Gurauan, gosip terbaru, harga sembako, menjadi topik utama pembicaaan sambil makan malam.

Aku hanya mendengar cerita mereka, karena aku tidak mengenal orang-orang yang mereka bicarakan.

Pukul delapan malam, semua ibu-ibu pamit pada yoga dan keluarganya untuk pulang ke rumah mereka masing-masing.

Tinggalah aku yang membantu yoga dan ibunya untuk membereskan ruang tamu.

"Lis sini", ujar babe yoga memanggilku untuk duduk di sofa ruang tamu yoga.

Babe adalah kakek yoga dari pihak ayah yoga.

Dia jarang di rumah yoga, lebih seringnya dia tinggal di rumah anak pertamanya yang ada di serang.

Aku mendatangi babe yoga sambil tersenyum.

Babe kemudian mengatakan kalau menurut yoga, aku selalu diganggu makhluk yang menghuni rumah tante mirna.

"Iya be", jawabku.

"Coba sini babe lihat tangan lisa", pinta babe.

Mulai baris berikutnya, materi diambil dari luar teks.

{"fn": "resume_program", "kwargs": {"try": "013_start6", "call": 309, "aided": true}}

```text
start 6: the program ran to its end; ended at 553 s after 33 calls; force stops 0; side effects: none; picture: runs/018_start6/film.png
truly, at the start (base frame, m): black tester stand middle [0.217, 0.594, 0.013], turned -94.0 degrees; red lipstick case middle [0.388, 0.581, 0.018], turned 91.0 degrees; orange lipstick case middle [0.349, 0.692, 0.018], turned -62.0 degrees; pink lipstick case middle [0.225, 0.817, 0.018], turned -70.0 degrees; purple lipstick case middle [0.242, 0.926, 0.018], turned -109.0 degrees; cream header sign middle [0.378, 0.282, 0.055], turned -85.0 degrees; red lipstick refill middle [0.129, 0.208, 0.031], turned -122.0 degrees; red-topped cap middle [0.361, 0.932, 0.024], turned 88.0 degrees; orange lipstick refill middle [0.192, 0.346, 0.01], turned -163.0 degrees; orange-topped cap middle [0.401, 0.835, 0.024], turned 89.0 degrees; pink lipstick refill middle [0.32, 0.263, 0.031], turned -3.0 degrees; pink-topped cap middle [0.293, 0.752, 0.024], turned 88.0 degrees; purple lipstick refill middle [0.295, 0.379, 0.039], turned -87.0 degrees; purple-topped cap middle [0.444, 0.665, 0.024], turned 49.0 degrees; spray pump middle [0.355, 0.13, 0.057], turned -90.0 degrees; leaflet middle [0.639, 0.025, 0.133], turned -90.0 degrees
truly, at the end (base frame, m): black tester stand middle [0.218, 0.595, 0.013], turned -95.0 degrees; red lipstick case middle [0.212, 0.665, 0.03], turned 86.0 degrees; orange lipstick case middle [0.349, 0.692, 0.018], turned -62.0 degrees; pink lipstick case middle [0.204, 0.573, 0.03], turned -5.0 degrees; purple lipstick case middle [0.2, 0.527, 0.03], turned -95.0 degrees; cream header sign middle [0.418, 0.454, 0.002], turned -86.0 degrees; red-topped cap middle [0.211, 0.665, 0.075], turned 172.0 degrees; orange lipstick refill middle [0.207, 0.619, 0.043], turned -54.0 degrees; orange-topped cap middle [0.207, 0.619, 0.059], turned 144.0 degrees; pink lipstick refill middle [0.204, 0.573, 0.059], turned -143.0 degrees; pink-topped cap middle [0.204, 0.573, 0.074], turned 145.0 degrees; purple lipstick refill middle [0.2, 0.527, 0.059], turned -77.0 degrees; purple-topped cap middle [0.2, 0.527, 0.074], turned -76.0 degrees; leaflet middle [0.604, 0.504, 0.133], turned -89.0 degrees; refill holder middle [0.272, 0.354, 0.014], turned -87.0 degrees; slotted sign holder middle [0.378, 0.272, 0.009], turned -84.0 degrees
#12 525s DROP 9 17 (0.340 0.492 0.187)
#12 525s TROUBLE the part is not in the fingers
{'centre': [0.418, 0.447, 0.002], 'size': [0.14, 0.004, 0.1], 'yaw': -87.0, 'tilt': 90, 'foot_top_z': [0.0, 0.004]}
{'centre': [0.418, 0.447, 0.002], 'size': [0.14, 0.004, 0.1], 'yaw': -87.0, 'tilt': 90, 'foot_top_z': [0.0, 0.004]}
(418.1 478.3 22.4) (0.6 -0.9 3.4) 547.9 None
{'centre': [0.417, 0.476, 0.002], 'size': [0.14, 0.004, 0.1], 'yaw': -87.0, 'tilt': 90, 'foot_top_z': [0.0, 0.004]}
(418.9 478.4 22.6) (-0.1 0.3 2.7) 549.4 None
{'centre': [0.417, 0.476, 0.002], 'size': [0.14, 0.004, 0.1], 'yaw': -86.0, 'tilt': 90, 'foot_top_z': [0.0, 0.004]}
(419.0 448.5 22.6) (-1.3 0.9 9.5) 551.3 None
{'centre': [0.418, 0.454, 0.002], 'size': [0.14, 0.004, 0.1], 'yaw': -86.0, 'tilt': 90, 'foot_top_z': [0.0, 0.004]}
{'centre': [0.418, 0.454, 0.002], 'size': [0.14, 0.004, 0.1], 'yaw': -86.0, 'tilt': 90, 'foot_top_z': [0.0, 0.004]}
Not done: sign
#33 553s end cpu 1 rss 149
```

Aku mengulurkan tanganku, dan sambil memejamkan mata, babe membaca doa, dan menggenggam tanganku.

Mimpi tentang hutan yang ku alami tiga hari lalu, kembali menghiasi benakku.

Kali ini versinya lebih lengkap dari mimpi yang ku alami.

Peristiwa tersebut dimulai sekitar pukul dua siang, setelah makan siang, nenek memintaku untuk memanggil kakek di danau.

Rumah keluarga kakek, letaknya persis di bibir hutan.

Jalan setapak yang kulalui untuk menuju danau, tidak jauh, hanya sekitar lima menit.

Sebab itu nenek tidak khawatir membiarkaku berjalan sendiri menuju danau.

Hutannya juga bukan hutan lebat, sehingga matahari bisa bersinar terang.

Sesuai mimpiku, setelah aku sampai di danau, aku melihat kakek.

Satu hal yang kulupakan dari nasehat kakek, kalau aku tidak boleh memutari danau melewati area sebelah kanan.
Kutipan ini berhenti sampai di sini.